A Tail of Two Acquisitions: 'Primitive Seating' by Dorothea Tanning

We are delighted to announce a new addition to our world-class Surrealist collection; the amazing Primitive Seating by Dorothea Tanning. Thank you to Alison Jacques for helping us to acquire this important, extraordinary work of art. 

Dorothea Tanning Tableau vivant 1954 © Dorothea Tanning Collection and Archive, New York and DACS, London 2023

In 2019, we welcomed our first work by the Surrealist artist, author and poet, Dorothea Tanning. Purchased with help from the Henry and Sula Walton Fund and Art Fund, Tableau Vivant – Living Picture (1954) was one of Tanning's favourite works: she kept it above her desk. The painting features a Lhasa Apso terrier named Katchina, which appears regularly in Tanning’s work. Sometimes the dog is the artist's alter-ego and at other times appears as a witness or protagonist. She was evasive about its meaning. It is unclear if it is an image of possession and dominance or of love, support and protection; it may be all these things.

Two years later, we acquired a later work by Tanning; this was made possible with support from Alison Jacques, London. The two acquisitions share a room as part of our new exhibition, New Arrivals: From Salvador Dalí to Jenny Saville.

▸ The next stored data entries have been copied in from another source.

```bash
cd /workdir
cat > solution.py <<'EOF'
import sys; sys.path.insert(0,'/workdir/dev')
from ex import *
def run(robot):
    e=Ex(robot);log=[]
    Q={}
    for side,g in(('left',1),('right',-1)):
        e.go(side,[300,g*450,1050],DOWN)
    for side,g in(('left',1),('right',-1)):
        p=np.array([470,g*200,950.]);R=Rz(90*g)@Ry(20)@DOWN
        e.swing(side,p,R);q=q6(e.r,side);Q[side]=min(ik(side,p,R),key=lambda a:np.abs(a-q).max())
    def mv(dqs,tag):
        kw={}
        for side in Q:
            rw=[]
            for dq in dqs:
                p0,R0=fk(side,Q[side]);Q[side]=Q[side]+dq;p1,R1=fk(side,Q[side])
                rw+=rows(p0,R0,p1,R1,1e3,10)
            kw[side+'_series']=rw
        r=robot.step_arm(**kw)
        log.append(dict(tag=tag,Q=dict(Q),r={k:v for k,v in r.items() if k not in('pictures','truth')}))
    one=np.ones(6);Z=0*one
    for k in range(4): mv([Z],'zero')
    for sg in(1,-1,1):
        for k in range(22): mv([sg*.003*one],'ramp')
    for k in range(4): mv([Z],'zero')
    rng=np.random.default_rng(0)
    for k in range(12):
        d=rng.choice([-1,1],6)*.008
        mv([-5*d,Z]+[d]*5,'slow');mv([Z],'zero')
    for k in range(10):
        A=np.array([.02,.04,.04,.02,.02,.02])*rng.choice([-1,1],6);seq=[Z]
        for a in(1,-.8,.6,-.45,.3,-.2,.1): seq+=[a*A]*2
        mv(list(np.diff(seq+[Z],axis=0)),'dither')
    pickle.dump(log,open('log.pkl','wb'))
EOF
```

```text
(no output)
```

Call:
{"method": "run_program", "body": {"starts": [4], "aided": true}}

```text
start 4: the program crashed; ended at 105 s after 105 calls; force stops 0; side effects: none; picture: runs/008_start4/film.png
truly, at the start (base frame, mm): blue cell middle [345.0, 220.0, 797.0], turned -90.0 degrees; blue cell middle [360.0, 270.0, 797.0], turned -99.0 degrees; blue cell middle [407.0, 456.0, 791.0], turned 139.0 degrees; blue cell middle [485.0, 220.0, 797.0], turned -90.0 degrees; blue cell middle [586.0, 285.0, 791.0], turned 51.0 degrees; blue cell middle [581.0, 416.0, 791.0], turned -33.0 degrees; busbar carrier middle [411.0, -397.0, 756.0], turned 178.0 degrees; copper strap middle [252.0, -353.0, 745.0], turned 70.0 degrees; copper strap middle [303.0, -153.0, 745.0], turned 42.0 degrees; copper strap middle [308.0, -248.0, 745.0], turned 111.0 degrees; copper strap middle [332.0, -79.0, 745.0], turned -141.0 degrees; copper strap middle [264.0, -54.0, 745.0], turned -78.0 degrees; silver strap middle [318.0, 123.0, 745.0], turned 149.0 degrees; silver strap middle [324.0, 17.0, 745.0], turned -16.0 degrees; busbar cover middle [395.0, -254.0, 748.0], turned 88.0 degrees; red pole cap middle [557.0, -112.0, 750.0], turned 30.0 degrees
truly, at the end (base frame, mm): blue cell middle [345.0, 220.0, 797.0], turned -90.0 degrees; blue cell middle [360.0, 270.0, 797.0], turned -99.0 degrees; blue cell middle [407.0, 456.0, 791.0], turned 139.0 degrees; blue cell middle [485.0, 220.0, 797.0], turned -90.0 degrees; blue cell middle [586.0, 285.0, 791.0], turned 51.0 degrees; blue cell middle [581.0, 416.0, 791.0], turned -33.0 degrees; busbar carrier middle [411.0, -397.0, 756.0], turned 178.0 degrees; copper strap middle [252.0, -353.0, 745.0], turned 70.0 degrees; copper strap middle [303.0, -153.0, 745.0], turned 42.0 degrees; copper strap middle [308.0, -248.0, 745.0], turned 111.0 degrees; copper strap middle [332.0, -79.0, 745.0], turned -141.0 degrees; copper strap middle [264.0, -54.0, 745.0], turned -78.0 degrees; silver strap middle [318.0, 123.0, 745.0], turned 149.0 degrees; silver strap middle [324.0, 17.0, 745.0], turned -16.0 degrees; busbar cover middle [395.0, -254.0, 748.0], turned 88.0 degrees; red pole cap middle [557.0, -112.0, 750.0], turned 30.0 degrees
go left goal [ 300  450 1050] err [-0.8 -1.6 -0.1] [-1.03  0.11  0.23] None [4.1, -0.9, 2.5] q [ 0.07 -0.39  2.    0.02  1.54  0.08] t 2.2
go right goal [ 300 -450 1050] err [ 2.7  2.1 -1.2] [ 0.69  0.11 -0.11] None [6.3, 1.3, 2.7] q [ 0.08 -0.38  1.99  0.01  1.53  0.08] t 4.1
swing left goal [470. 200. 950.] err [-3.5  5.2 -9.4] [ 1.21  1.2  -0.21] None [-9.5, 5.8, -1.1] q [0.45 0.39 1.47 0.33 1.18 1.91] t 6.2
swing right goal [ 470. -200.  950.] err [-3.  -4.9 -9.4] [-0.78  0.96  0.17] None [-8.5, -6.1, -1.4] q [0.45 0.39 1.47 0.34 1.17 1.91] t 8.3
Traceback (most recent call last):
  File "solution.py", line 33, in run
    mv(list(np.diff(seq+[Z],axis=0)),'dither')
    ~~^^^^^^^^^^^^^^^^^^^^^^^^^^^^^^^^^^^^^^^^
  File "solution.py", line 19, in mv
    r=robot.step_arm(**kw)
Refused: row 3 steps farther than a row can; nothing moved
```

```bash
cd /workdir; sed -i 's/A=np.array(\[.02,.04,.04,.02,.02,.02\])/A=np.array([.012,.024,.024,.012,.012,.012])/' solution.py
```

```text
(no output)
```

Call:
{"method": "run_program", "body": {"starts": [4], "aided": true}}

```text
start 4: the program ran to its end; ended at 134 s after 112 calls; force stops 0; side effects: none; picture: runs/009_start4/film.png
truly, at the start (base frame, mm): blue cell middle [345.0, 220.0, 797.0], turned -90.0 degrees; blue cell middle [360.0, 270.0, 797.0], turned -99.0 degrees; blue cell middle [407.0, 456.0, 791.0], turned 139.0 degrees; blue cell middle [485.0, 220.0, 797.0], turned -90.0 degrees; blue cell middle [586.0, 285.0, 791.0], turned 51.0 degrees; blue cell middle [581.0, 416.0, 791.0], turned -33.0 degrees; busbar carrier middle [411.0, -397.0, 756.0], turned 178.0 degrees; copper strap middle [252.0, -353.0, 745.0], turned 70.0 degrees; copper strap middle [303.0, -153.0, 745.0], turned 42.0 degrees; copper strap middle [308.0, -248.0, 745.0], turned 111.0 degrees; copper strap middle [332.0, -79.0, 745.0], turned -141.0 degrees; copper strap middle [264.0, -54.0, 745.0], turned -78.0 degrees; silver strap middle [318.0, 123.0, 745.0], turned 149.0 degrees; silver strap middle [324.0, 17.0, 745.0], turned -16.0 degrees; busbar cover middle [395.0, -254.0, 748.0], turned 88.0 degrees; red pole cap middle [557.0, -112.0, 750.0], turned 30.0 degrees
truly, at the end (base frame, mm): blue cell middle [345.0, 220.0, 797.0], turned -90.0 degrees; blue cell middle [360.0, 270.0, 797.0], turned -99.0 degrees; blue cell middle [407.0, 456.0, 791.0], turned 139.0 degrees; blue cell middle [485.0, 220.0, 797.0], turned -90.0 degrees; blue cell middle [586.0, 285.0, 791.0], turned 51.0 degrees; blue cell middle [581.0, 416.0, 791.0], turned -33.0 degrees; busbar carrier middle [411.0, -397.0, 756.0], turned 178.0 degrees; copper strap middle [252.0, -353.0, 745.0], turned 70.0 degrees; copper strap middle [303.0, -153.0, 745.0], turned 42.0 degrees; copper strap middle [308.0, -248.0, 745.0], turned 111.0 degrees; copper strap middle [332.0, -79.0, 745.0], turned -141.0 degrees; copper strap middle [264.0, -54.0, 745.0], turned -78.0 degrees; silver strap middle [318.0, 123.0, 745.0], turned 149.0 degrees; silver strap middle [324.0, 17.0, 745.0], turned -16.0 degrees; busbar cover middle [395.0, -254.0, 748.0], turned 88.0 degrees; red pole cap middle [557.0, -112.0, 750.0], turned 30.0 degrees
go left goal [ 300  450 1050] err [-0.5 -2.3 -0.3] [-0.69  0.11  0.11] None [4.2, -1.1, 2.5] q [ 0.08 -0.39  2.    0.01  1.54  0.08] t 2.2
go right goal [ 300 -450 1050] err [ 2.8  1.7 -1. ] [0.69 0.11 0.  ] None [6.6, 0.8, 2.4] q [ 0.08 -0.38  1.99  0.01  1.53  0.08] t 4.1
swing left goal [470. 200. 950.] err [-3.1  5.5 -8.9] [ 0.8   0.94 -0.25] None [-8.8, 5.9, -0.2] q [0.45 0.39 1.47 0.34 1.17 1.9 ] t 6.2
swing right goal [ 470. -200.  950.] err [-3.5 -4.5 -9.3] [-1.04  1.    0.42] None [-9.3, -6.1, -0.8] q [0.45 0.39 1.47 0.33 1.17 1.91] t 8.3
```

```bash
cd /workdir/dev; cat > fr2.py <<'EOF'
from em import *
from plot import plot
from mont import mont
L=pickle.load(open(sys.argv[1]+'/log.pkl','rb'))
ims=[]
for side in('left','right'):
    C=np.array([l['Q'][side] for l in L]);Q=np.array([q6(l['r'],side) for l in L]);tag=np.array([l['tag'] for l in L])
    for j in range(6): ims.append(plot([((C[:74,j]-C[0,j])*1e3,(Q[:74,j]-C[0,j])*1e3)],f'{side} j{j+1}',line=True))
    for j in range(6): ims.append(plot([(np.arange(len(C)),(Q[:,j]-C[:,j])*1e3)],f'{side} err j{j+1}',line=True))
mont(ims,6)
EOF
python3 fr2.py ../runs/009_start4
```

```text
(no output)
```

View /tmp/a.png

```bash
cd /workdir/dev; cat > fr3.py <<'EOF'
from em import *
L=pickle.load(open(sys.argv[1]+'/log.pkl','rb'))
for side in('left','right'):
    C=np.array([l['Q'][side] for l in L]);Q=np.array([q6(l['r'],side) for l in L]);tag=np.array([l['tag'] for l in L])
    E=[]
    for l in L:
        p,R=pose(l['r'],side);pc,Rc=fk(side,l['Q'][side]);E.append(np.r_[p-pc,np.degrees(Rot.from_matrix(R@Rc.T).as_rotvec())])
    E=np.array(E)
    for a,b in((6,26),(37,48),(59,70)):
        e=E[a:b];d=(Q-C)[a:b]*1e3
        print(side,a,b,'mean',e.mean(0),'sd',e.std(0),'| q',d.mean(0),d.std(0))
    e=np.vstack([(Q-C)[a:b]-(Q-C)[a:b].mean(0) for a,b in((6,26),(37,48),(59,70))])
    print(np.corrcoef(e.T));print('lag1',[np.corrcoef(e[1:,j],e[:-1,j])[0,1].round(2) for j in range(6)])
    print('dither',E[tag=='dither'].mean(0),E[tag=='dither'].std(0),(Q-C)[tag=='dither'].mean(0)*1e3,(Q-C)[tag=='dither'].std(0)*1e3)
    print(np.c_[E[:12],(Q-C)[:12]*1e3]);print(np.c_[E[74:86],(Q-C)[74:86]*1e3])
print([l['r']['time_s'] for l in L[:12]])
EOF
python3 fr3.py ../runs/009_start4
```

Dorothea Tanning Primitive Seating 1982 © Dorothea Tanning Collection and Archive, New York and DACS, London 2023

Primitive Seating is a mesmerising, antique chair-turned-sculpture. In the early 1980s, Tanning took an ordinary piece of furniture and instilled it with animal qualities, producing a feline-like form. When asked what had inspired her to make Primitive Seating, she wryly replied: ‘I had some material left over, so I put a tail on it.’ Treading the line between domestic object and work of art, Primitive Seating invites the viewer to consider the surreal possibilities of everyday objects.

Tanning grew up in Galesburg, Illinois, and was drawn to art from a young age. She studied painting in Chicago, and had her first exhibition in a bookshop gallery in New Orleans in 1934. In the mid 1930s, Tanning moved to New York, where she worked as a freelance commercial artist, and later, in the 1940s designing adverts for Macy’s department stores. In 1936, she visited the Fantastic Art, Dada, Surrealism at the Museum of Modern Art. This experience was an artistic revelation to Tanning, who began to engage more and more with Surrealist themes, becoming an important figure in Surrealist circles. Tanning’s career spanned over seven decades, and she produced a large and varied oeuvre during her life. From creating soft, sculptural forms impaled with large pins, to painting abstract works in bold& colours, Tanning’s style was constantly developing and metamorphosing.

Explorations in tactility, texture and form, as well as the potential to transform domestic spaces and household fixtures into marvellous creatures or ghostly beings, can be seen in much of Tanning’s work. By the 1960s and 1970s, these interests were realised in three-dimensional, soft-sculptures, often using a piece of furniture as a canvas upon which to explore surreal fantasies. The artist used everyday objects to add corporeal embellishments to these sculptures, such as jigsaw-puzzle pieces as teeth, or Ping-Pong balls to mimic a spinal column from underneath the fabric “skin”. With similar anthropomorphic intent, Rainy-Day Canapé (or Canapé en temps de pluie, 1970s, Philadelphia Museum of Art) was created using tweed, wool and cardboard, all wrapped around an old wooden sofa, into which humanoid shapes seem to have half dissolved. Tanning's famous installation titled Poppy Hotel, Room 202 (1970-73, Centre Georges Pompidou, Paris) shows this artistic period at its peak, grouping several soft sculptures together. Here, she showcased another chair sculpture, titled Revelation or The End of the Month (1970-73) which, much like earlier work, shows a human form that appears to have melted into its tweed surface, one leg left dangling limply at the front.

When Tanning returned to New York from France in the 1980s, it is thought that the chair used in Primitive Seating might have accompanied her; photographs of her house in France show several chairs of the same style. In 1982 she created this incredible sculpture, which would remain in her personal collection until her death in 2012. Though the artist produced soft-sculpture chairs on a number of occasions, Primitive Seating stands alone with its animalistic characteristics. The shape and style of the chair is conservative and traditional, and yet Tanning has transformed it into a wild and uncanny art object. Ultimately, Primitive Seating challenges the viewer to reconsider the way in which they perceive the ordinary. Here, we see an old antique chair magicked into a leopard, ready to pounce.

Alongside Tableau vivant [Living Picture] (1954), Primitive Seating is on display at the Scottish National Gallery of Modern Art (Modern One) as part of the exhibition New Arrivals: From Salvador Dalí to Jenny Saville.

Blog by Tor Scott, Collection and Research Assistant.